The life forms are lesser-known species of microbes called archaea that, biologists agree, are "peculiar."

 

 

One of those biologists, Mark Young, a structural biologist and professor of biology at Montana State University in Bozeman, finds his samples in Yellowstone National Park, about 90 miles away. Out of sight from the thousands of tourists, Young and his researchers collect the archaea out of the springs to study the viruses that infect them. Besides being unique, the viruses help describe the mechanism of evolution and may even have medical uses.

 

 

The Yellowstone viruses were unknown a year ago. They reside in springs with temperatures recorded above 175 degrees Fahrenheit. The springs are more acidic than battery acid. There are thousands of such springs in the park.

 

 

Viruses do more than cause disease. They are critical for evolution, Young said, because they move genes around quickly to their hosts, altering them. Much of the study of genetics involves studying viruses, he said.

 

 

"If you remove viruses from the equation of evolution would evolution be different?" Young asked. "Absolutely yes."

 

 

"They are the central agents for driving life on this planet," he said. Organisms that host viruses, including humans, are what they are because of viruses.

 

 

One example is the mammalian placenta. Placenta cells derive from genes transmitted though viruses, Young said. There would be no mammals on Earth without that transmission.

 

 

"Viruses are everywhere in all kinds of environments," said David Prangishvili, a virologist at the Pasteur Institute in Paris, who also studies them. Young and Prangishvili run two of the leading centers for studying the hot spring viruses.

 

 

 

Wherever cells grow, there are viruses, he said.

 

 

The study of the viruses stems from a revolution in biology that happened at the end of the last century. Biologists changed the taxonomy of organisms to divide life into three domains or kingdoms: eukaryote, which are creatures made of cells with nuclei contained in cell walls, bacteria, and archaea, organisms about the size of bacteria but that have no cell nucleus or walls. Humans are eukaryotes.

 

 

The hot springs viruses use archaea as hosts. Neither the viruses nor their host species are found anyplace other than the boiling springs.

 

 

Young said he knew there was life in the hot springs and suspected it was archaea. He found, indeed, that archaea was the only life form he initially found in the springs. He assumed there had to be viruses associated with the archaea and found them as well. They are completely different from any viruses ever seen before elsewhere.

 

 

"To me, that was a bonanza," he said.

 

 

Prangishvili said these viruses vary among themselves and have unique genomes.

 

 

Young's research is local.
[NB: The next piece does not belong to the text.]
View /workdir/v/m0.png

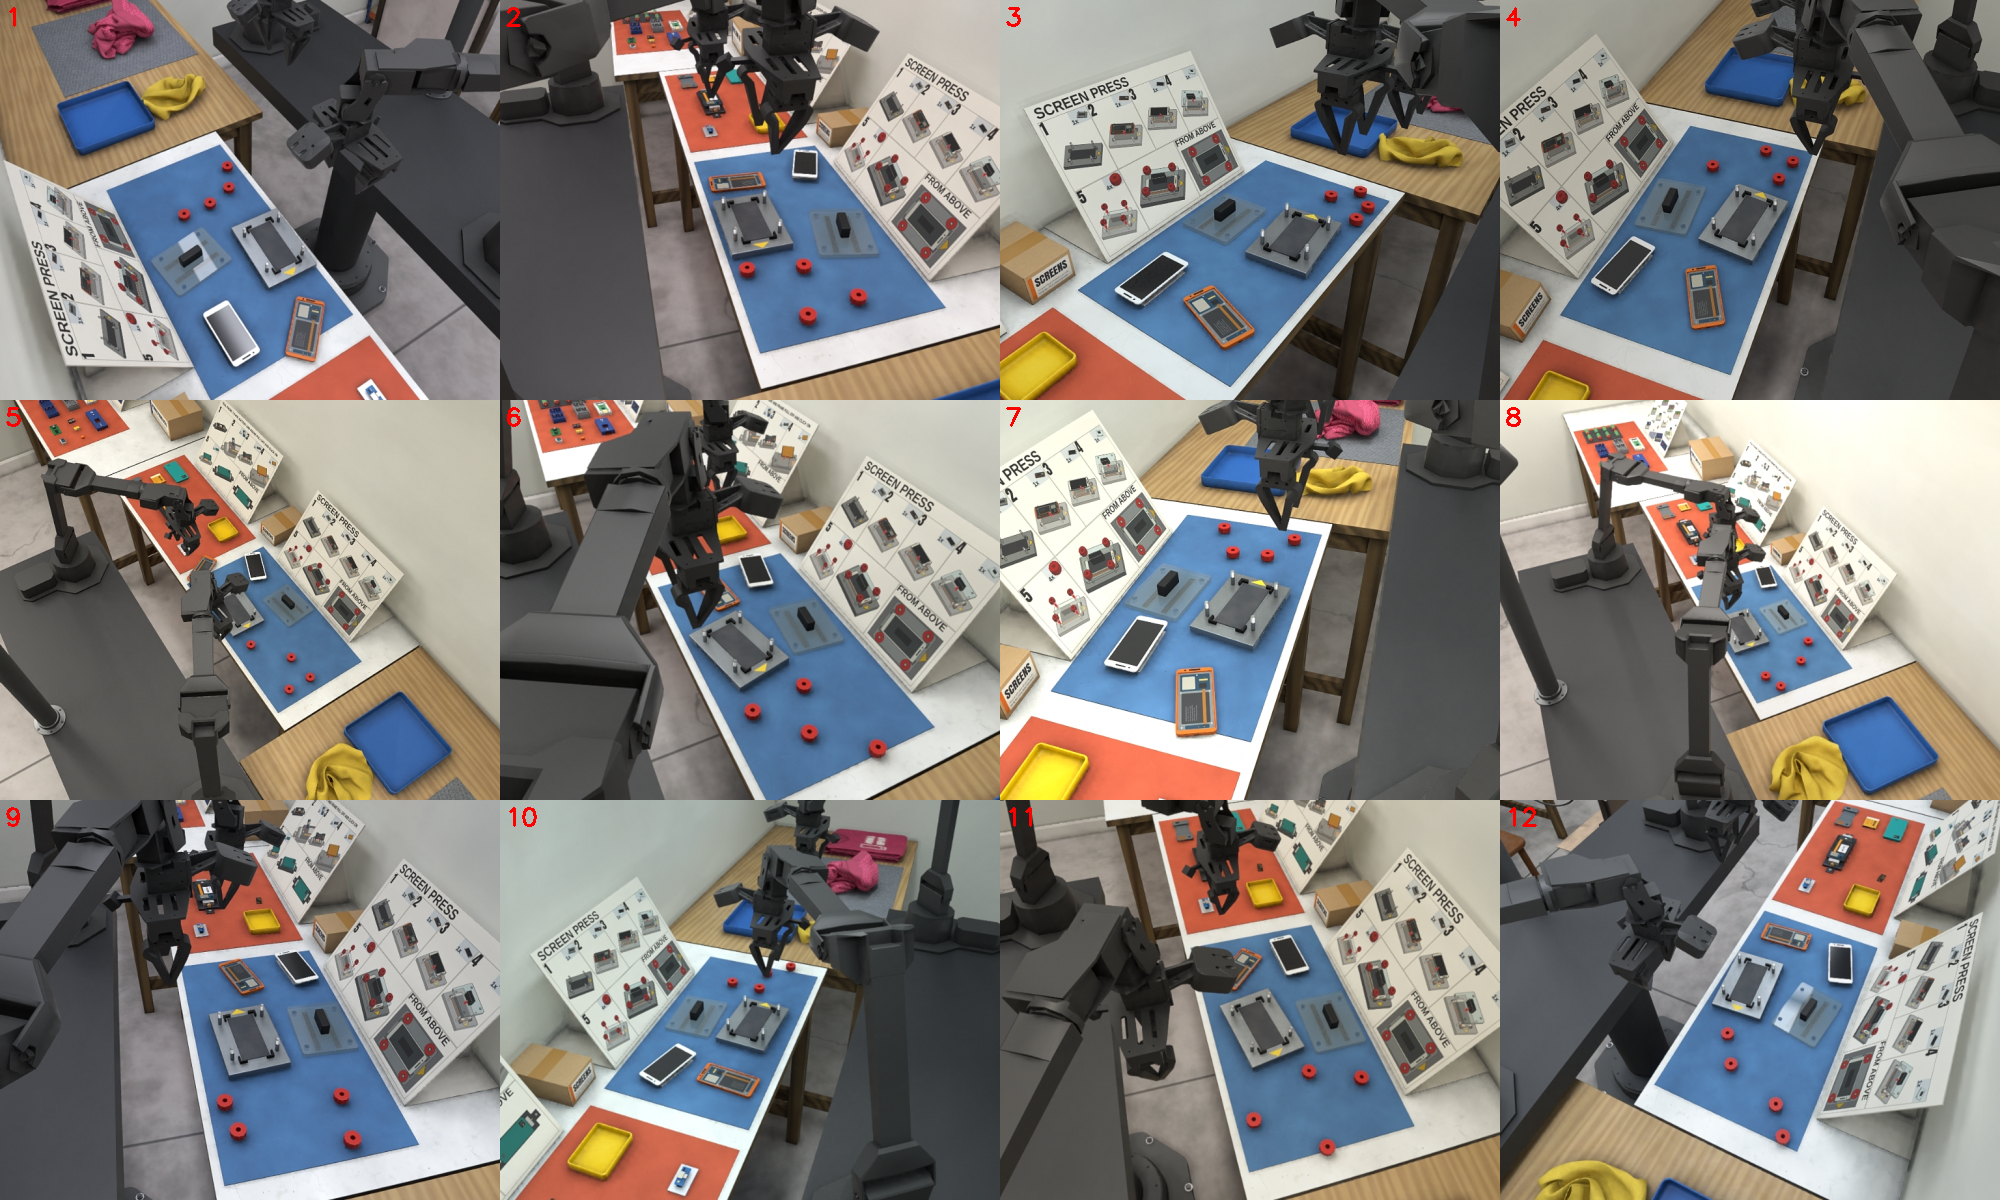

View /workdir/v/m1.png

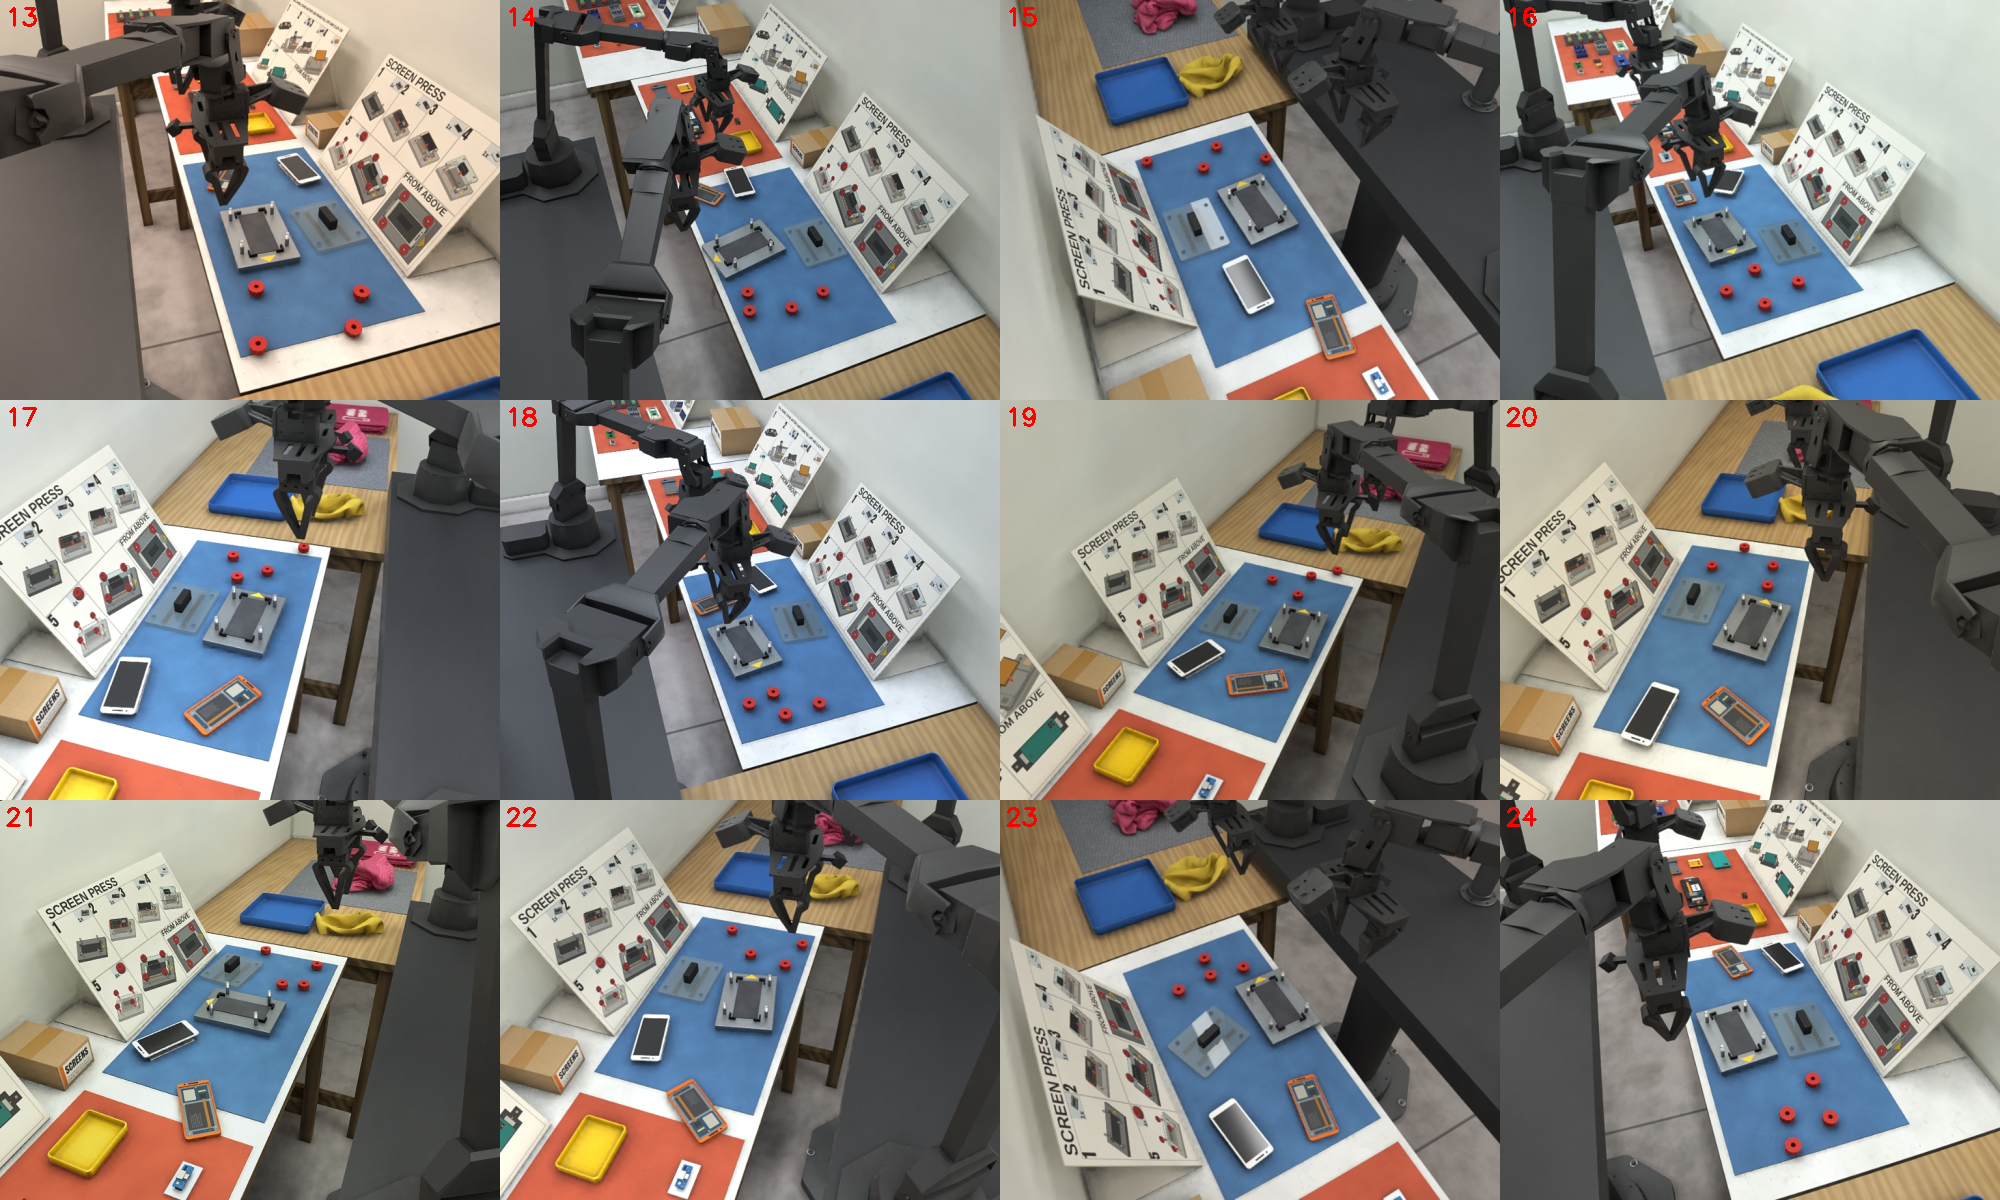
Yellowstone is an hour and a half from Bozeman ("shorter before Montana imposed a highway speed limit," Young said.)

 

 

At first, he took samples back to the lab to study but now has the technology to assess them in the field. Letting them cool down is actually a benefit. When they are heated up again, they work at least as well as they did originally. Like a good stew, they seem to be better the next day.

 

 

While the study has produced a valuable tool to study viruses, there are practical spinoffs, he said.

 

 

For instance, viruses essentially have the shape of molecular-sized coffee cups, with a protein shell and nucleic acid on the inside.

 

 

If the inside of the virus was extracted, the outer shell would still retain the properties of the virus, the shell still would still know what cells to interact with, making it a vessel for delivering the drugs to "cells you care about, like cancer cells," where it would be needed.

 

 

Because they come from thermal environments, they are stable. The products of the procedure produce what are called constrained reaction vessels.

 

 

Also, viruses have to both get in and get out of cells. The archaeal viruses have a unique way of doing that, he said. They build a seven-sided structure on the surface of the cell that opens like flower petals, creating a hole through which the viruses exit.

 

 

"It's really cool," he said.

 

 

He found the process was controlled by a viral protein and it could be put in any cell you want, making an antibiotic, by opening or closing the cells at will.

 

 

Pangishvili said no one knows why the viruses live in these conditions except that that's where their hosts dwell.

 

 

They are just biochemically peculiar, he said.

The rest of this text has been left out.